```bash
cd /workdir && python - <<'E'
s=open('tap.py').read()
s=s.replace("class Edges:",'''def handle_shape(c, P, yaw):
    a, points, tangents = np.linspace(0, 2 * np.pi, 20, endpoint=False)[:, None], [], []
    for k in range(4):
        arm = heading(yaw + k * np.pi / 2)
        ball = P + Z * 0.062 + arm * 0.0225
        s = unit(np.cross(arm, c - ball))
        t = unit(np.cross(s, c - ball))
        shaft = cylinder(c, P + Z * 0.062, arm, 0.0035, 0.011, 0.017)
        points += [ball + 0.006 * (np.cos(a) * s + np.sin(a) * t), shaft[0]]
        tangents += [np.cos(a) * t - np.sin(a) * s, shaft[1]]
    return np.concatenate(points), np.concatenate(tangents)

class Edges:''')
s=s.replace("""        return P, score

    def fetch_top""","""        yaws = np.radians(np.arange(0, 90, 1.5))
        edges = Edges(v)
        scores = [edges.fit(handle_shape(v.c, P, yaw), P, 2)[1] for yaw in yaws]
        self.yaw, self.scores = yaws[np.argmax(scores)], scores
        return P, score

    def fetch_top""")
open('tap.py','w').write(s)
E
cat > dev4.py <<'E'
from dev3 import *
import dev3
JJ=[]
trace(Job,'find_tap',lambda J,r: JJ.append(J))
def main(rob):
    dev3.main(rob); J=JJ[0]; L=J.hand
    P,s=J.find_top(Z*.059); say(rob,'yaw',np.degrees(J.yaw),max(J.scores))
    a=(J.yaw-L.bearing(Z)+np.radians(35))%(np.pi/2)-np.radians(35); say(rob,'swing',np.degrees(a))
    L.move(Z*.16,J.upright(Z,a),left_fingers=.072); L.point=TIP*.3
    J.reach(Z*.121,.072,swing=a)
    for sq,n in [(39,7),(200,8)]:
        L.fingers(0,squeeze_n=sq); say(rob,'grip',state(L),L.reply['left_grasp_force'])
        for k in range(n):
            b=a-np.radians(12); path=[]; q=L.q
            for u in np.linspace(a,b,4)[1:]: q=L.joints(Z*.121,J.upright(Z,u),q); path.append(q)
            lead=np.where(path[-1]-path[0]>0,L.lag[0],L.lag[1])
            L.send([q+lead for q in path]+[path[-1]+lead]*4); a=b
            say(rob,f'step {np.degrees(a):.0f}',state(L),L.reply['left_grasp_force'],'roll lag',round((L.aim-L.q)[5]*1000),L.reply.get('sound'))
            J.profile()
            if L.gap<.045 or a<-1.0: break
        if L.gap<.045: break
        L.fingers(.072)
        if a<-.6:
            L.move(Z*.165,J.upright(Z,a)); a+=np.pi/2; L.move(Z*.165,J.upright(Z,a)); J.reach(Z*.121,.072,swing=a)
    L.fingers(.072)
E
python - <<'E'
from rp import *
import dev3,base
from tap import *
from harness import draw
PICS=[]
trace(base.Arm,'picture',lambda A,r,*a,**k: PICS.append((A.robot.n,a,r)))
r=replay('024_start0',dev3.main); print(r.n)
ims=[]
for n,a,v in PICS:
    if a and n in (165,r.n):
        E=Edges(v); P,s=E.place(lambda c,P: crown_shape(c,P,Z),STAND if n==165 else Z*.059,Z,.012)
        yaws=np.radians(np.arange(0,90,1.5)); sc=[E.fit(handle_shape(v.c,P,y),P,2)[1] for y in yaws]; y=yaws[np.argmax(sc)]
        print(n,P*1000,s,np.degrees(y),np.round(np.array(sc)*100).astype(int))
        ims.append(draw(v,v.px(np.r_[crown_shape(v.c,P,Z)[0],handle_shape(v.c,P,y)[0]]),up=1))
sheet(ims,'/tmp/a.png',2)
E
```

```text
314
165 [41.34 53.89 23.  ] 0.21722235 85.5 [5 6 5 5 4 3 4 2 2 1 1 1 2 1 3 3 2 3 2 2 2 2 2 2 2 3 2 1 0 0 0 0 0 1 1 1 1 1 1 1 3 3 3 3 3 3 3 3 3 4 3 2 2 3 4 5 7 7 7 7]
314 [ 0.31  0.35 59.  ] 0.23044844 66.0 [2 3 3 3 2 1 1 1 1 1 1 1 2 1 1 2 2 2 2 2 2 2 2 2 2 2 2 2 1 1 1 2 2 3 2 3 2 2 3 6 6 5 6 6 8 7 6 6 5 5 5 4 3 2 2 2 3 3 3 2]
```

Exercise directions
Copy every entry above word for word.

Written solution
```bash
cd /workdir && python - <<'E'
s=open('tap.py').read()
s=s.replace("class Edges:",'''def handle_shape(c, P, yaw):
    a, points, tangents = np.linspace(0, 2 * np.pi, 20, endpoint=False)[:, None], [], []
    for k in range(4):
        arm = heading(yaw + k * np.pi / 2)
        ball = P + Z * 0.062 + arm * 0.0225
        s = unit(np.cross(arm, c - ball))
        t = unit(np.cross(s, c - ball))
        shaft = cylinder(c, P + Z * 0.062, arm, 0.0035, 0.011, 0.017)
        points += [ball + 0.006 * (np.cos(a) * s + np.sin(a) * t), shaft[0]]
        tangents += [np.cos(a) * t - np.sin(a) * s, shaft[1]]
    return np.concatenate(points), np.concatenate(tangents)

class Edges:''')
s=s.replace("""        return P, score

    def fetch_top""","""        yaws = np.radians(np.arange(0, 90, 1.5))
        edges = Edges(v)
        scores = [edges.fit(handle_shape(v.c, P, yaw), P, 2)[1] for yaw in yaws]
        self.yaw, self.scores = yaws[np.argmax(scores)], scores
        return P, score

    def fetch_top""")
open('tap.py','w').write(s)
E
cat > dev4.py <<'E'
from dev3 import *
import dev3
JJ=[]
trace(Job,'find_tap',lambda J,r: JJ.append(J))
def main(rob):
    dev3.main(rob); J=JJ[0]; L=J.hand
    P,s=J.find_top(Z*.059); say(rob,'yaw',np.degrees(J.yaw),max(J.scores))
    a=(J.yaw-L.bearing(Z)+np.radians(35))%(np.pi/2)-np.radians(35); say(rob,'swing',np.degrees(a))
    L.move(Z*.16,J.upright(Z,a),left_fingers=.072); L.point=TIP*.3
    J.reach(Z*.121,.072,swing=a)
    for sq,n in [(39,7),(200,8)]:
        L.fingers(0,squeeze_n=sq); say(rob,'grip',state(L),L.reply['left_grasp_force'])
        for k in range(n):
            b=a-np.radians(12); path=[]; q=L.q
            for u in np.linspace(a,b,4)[1:]: q=L.joints(Z*.121,J.upright(Z,u),q); path.append(q)
            lead=np.where(path[-1]-path[0]>0,L.lag[0],L.lag[1])
            L.send([q+lead for q in path]+[path[-1]+lead]*4); a=b
            say(rob,f'step {np.degrees(a):.0f}',state(L),L.reply['left_grasp_force'],'roll lag',round((L.aim-L.q)[5]*1000),L.reply.get('sound'))
            J.profile()
            if L.gap<.045 or a<-1.0: break
        if L.gap<.045: break
        L.fingers(.072)
        if a<-.6:
            L.move(Z*.165,J.upright(Z,a)); a+=np.pi/2; L.move(Z*.165,J.upright(Z,a)); J.reach(Z*.121,.072,swing=a)
    L.fingers(.072)
E
python - <<'E'
from rp import *
import dev3,base
from tap import *
from harness import draw
PICS=[]
trace(base.Arm,'picture',lambda A,r,*a,**k: PICS.append((A.robot.n,a,r)))
r=replay('024_start0',dev3.main); print(r.n)
ims=[]
for n,a,v in PICS:
    if a and n in (165,r.n):
        E=Edges(v); P,s=E.place(lambda c,P: crown_shape(c,P,Z),STAND if n==165 else Z*.059,Z,.012)
        yaws=np.radians(np.arange(0,90,1.5)); sc=[E.fit(handle_shape(v.c,P,y),P,2)[1] for y in yaws]; y=yaws[np.argmax(sc)]
        print(n,P*1000,s,np.degrees(y),np.round(np.array(sc)*100).astype(int))
        ims.append(draw(v,v.px(np.r_[crown_shape(v.c,P,Z)[0],handle_shape(v.c,P,y)[0]]),up=1))
sheet(ims,'/tmp/a.png',2)
E
```

```text
314
165 [41.34 53.89 23.  ] 0.21722235 85.5 [5 6 5 5 4 3 4 2 2 1 1 1 2 1 3 3 2 3 2 2 2 2 2 2 2 3 2 1 0 0 0 0 0 1 1 1 1 1 1 1 3 3 3 3 3 3 3 3 3 4 3 2 2 3 4 5 7 7 7 7]
314 [ 0.31  0.35 59.  ] 0.23044844 66.0 [2 3 3 3 2 1 1 1 1 1 1 1 2 1 1 2 2 2 2 2 2 2 2 2 2 2 2 2 1 1 1 2 2 3 2 3 2 2 3 6 6 5 6 6 8 7 6 6 5 5 5 4 3 2 2 2 3 3 3 2]
```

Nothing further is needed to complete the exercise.